InSpec is an Auditing and Testing Framework from Chef.

You are probably familiar with Chef providing tools to configure your machines. InSpec is a new tool extending the scope where Chef can watch over your machines for their entire lifecycle. The use of InSpec does not require a Chef Server or the Chef Client. InSpec is focused on proving your systems are in an expected state through compliance as code.

This can mean a user account exists on the machine, certain rules for password requirements are being met, services are running as expected and more.

Going beyond ServerSpec

InSpec shares its roots with another tool, ServerSpec, which is also a Ruby RSpec based testing framework. There are two key differentiators from ServerSpec that I appreciate the most.

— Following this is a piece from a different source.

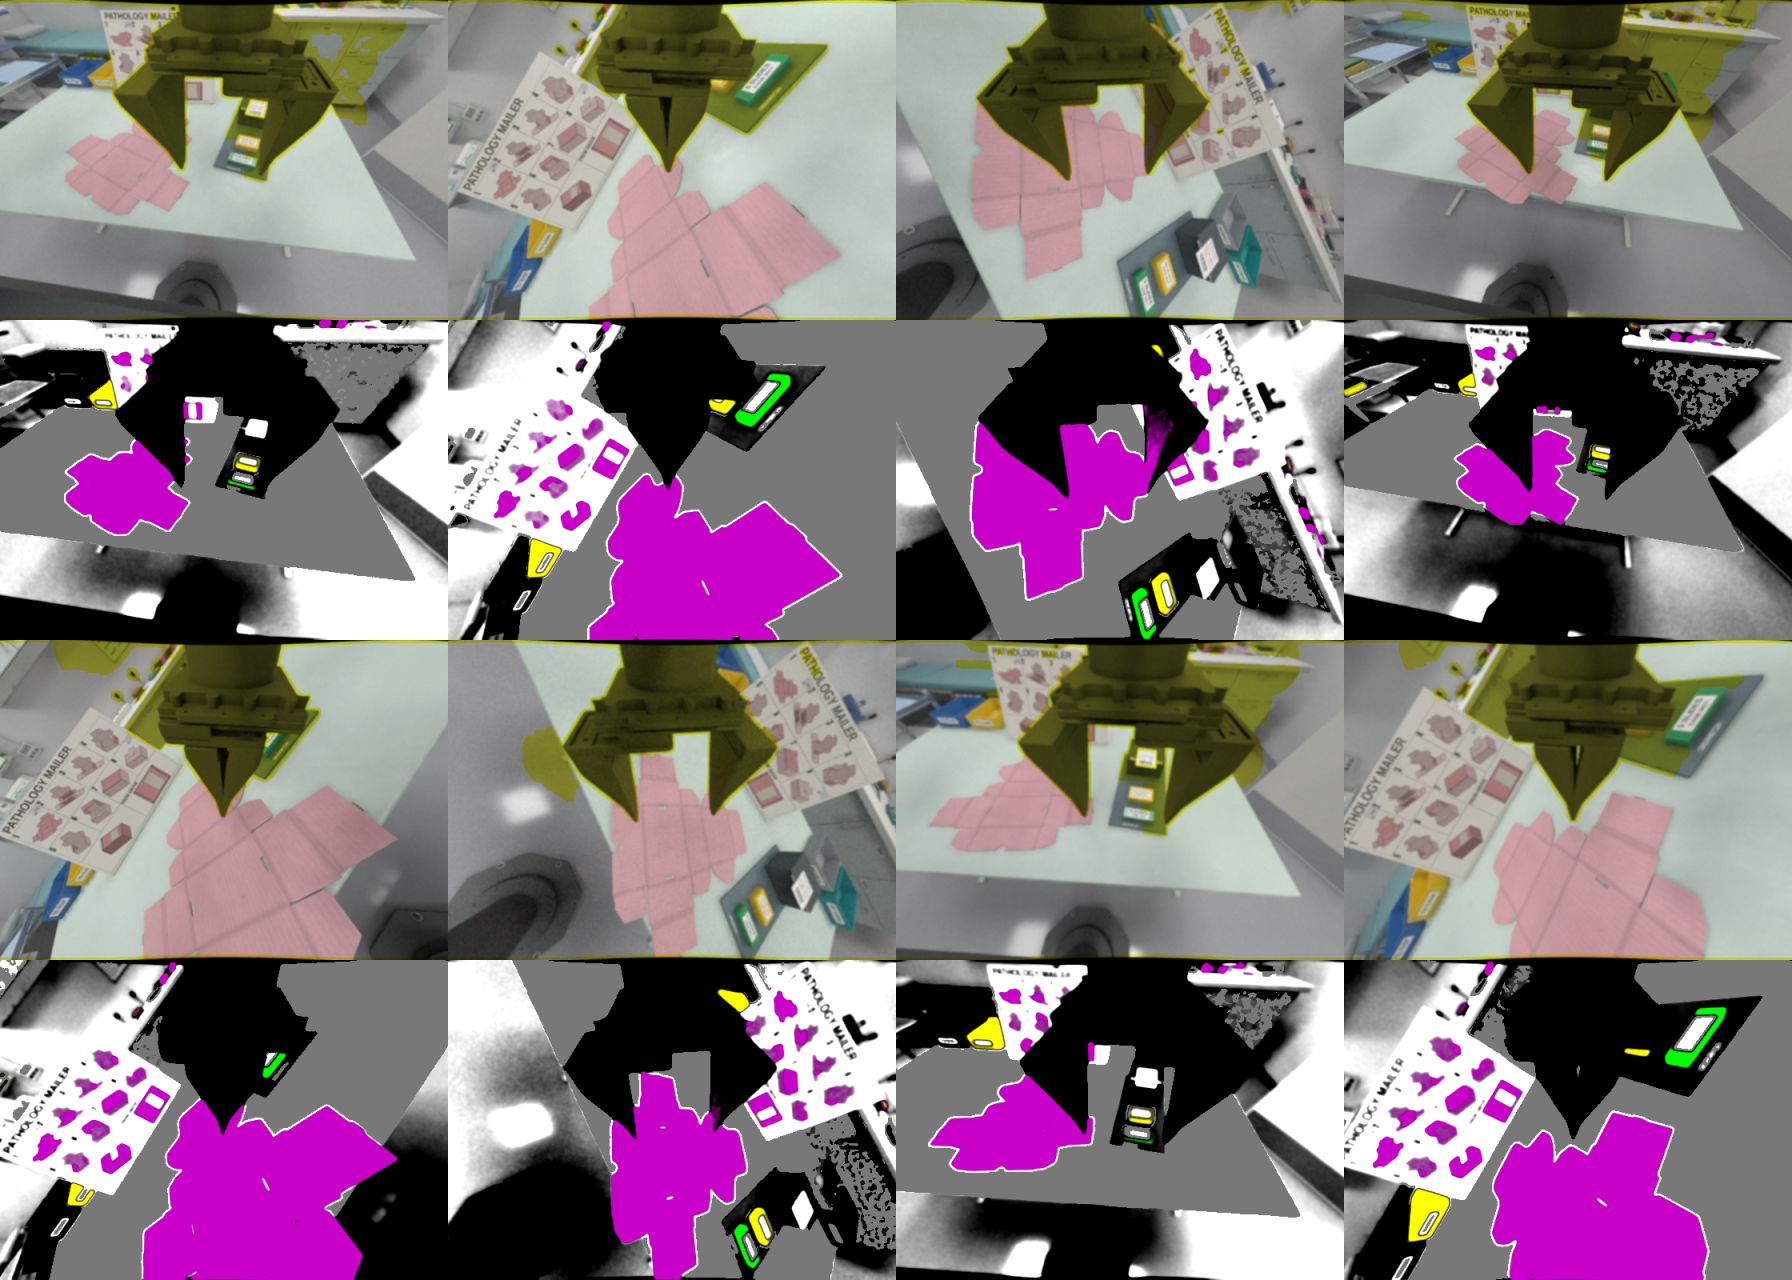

First up - InSpec has connection protocols built-in which allow it to talk directly to remote systems over SSH, WinRM or to Docker containers. These transports allows you to have a central machine watching over your flock of machines. If you are really interested in this type of setup, Chef has a commercial offering called the Compliance Server. It is a powerful ally to running your InSpec tests, but is not required to run your InSpec tests. You can achieve the same core functionality by having a Jenkins job execute InSpec against various remote machines, but you would be on your own to generate the resulting alerts and reports.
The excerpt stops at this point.